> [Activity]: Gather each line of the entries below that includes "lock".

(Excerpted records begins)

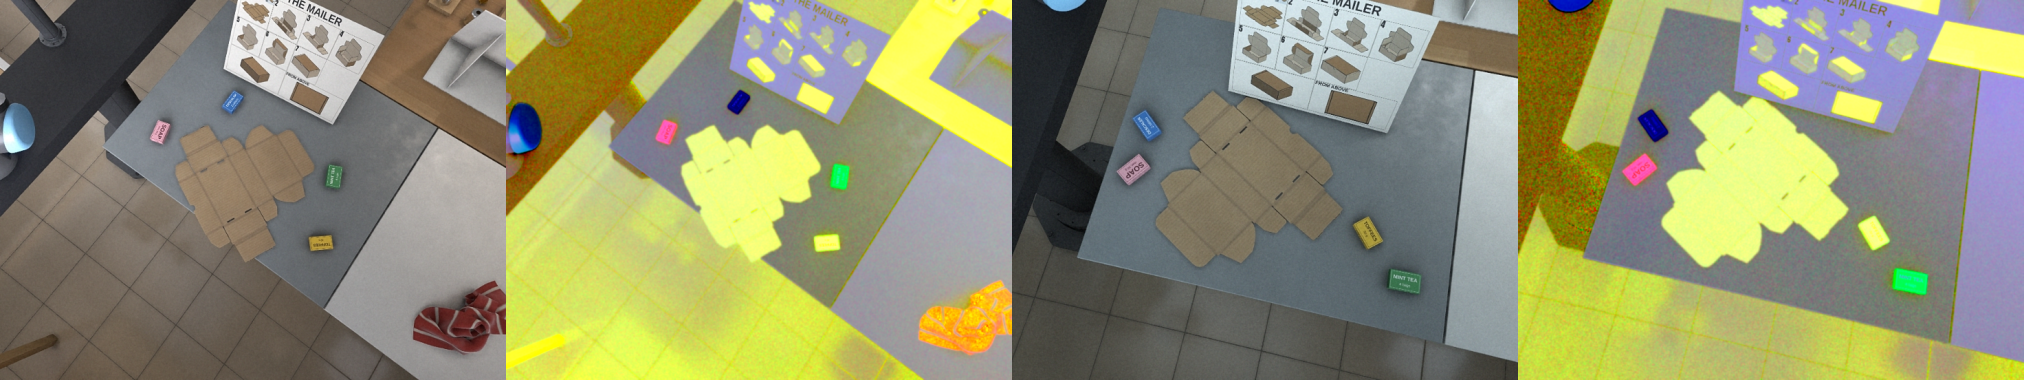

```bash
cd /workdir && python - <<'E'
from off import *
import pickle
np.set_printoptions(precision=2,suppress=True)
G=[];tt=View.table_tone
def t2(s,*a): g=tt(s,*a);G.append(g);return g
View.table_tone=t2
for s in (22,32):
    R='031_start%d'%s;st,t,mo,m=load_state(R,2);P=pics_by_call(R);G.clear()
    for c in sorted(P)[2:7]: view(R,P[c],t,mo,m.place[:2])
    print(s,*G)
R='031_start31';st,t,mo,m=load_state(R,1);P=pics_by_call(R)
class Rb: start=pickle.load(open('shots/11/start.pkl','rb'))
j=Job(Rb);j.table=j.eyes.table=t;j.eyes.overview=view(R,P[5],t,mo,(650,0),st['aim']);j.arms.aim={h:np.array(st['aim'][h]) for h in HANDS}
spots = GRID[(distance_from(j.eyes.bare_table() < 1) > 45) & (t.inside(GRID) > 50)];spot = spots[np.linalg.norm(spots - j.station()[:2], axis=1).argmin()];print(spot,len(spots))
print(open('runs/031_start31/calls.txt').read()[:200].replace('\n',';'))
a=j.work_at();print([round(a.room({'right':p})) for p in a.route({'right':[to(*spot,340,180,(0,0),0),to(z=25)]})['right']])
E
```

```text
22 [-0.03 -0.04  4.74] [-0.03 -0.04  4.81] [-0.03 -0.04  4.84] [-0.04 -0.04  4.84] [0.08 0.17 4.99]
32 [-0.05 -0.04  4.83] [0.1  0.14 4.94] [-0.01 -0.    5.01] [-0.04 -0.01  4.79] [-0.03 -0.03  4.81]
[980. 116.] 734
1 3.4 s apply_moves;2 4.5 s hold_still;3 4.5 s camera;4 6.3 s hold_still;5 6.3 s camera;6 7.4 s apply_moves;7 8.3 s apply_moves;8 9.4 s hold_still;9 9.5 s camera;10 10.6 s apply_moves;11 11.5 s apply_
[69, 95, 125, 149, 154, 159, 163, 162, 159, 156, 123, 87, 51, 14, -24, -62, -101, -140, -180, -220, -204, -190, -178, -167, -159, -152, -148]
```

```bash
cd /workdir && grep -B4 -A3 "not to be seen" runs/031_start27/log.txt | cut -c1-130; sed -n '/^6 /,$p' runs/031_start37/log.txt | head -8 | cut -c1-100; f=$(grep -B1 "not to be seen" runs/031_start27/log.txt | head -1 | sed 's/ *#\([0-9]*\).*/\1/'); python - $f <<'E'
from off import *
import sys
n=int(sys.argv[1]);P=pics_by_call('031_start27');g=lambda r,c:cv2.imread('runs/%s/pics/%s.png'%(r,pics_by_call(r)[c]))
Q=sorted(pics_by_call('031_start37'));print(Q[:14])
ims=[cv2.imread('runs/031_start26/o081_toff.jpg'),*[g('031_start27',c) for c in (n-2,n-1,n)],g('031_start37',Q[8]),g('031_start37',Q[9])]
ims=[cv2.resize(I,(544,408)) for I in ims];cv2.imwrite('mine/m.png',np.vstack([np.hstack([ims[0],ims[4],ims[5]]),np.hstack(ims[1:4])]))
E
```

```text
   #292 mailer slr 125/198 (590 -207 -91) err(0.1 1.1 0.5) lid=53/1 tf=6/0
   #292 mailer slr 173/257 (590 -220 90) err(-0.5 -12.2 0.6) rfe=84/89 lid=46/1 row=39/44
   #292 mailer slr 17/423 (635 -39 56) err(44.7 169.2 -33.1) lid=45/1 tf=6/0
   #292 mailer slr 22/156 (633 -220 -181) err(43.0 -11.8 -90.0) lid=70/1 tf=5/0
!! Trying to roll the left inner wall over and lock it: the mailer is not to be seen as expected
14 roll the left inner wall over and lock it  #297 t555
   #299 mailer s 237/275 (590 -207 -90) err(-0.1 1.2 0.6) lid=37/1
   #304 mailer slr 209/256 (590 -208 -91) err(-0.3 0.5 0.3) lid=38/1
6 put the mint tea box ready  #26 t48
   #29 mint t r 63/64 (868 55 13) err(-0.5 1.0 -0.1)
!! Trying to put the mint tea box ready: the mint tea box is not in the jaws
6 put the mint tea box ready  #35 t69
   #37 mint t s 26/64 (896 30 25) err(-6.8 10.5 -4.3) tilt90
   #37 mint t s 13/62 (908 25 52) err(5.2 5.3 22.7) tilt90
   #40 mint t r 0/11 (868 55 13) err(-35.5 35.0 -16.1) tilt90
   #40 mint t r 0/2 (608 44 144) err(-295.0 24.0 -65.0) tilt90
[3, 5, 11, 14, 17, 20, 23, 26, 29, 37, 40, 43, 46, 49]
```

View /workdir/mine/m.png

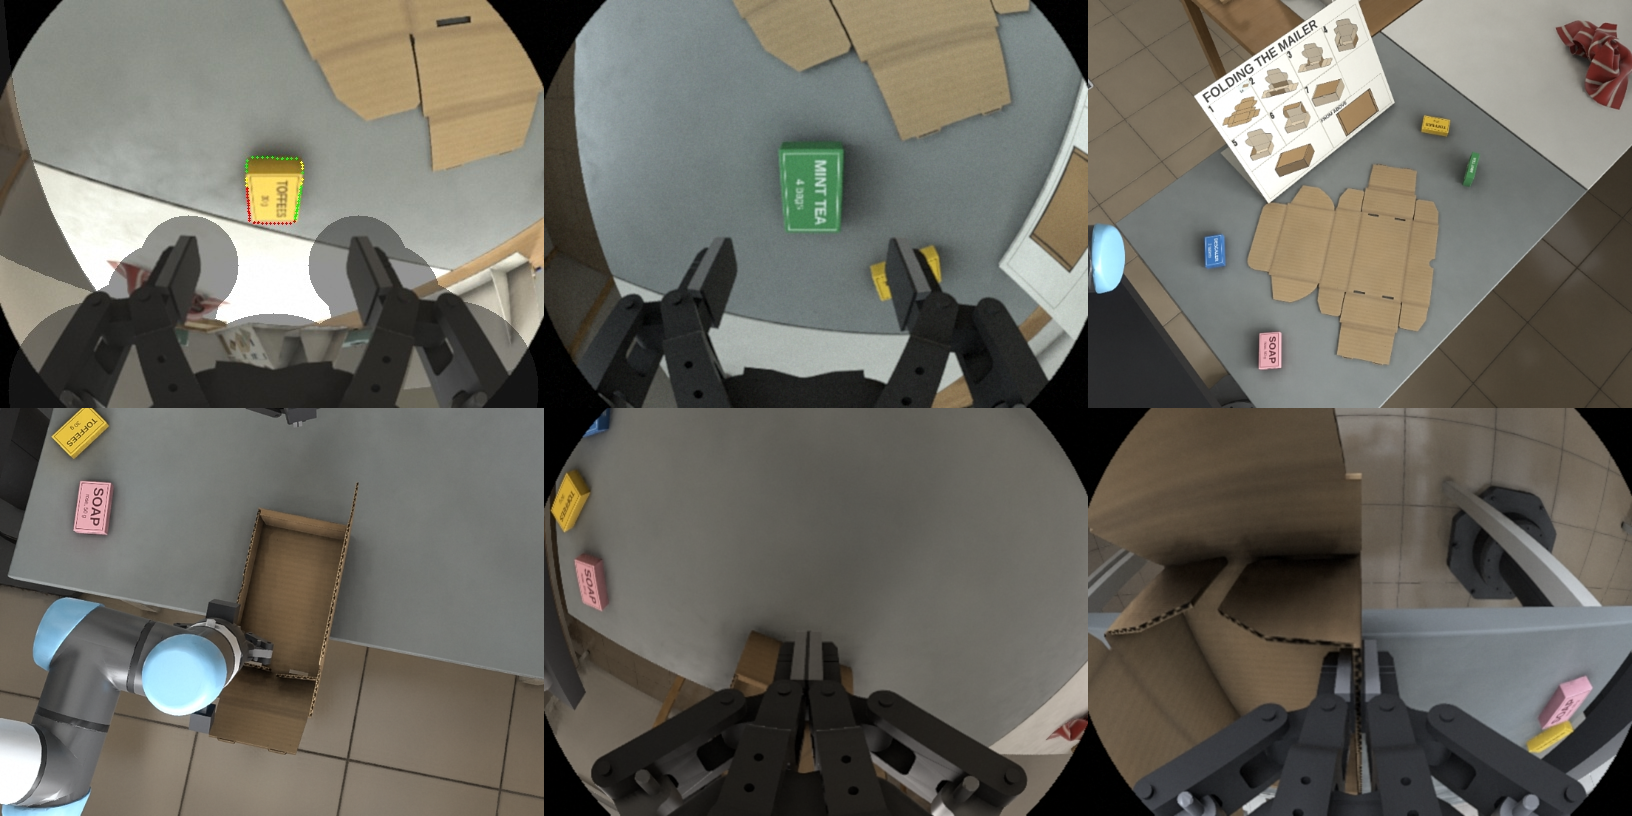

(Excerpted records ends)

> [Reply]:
!! Trying to roll the left inner wall over and lock it: the mailer is not to be seen as expected
14 roll the left inner wall over and lock it  #297 t555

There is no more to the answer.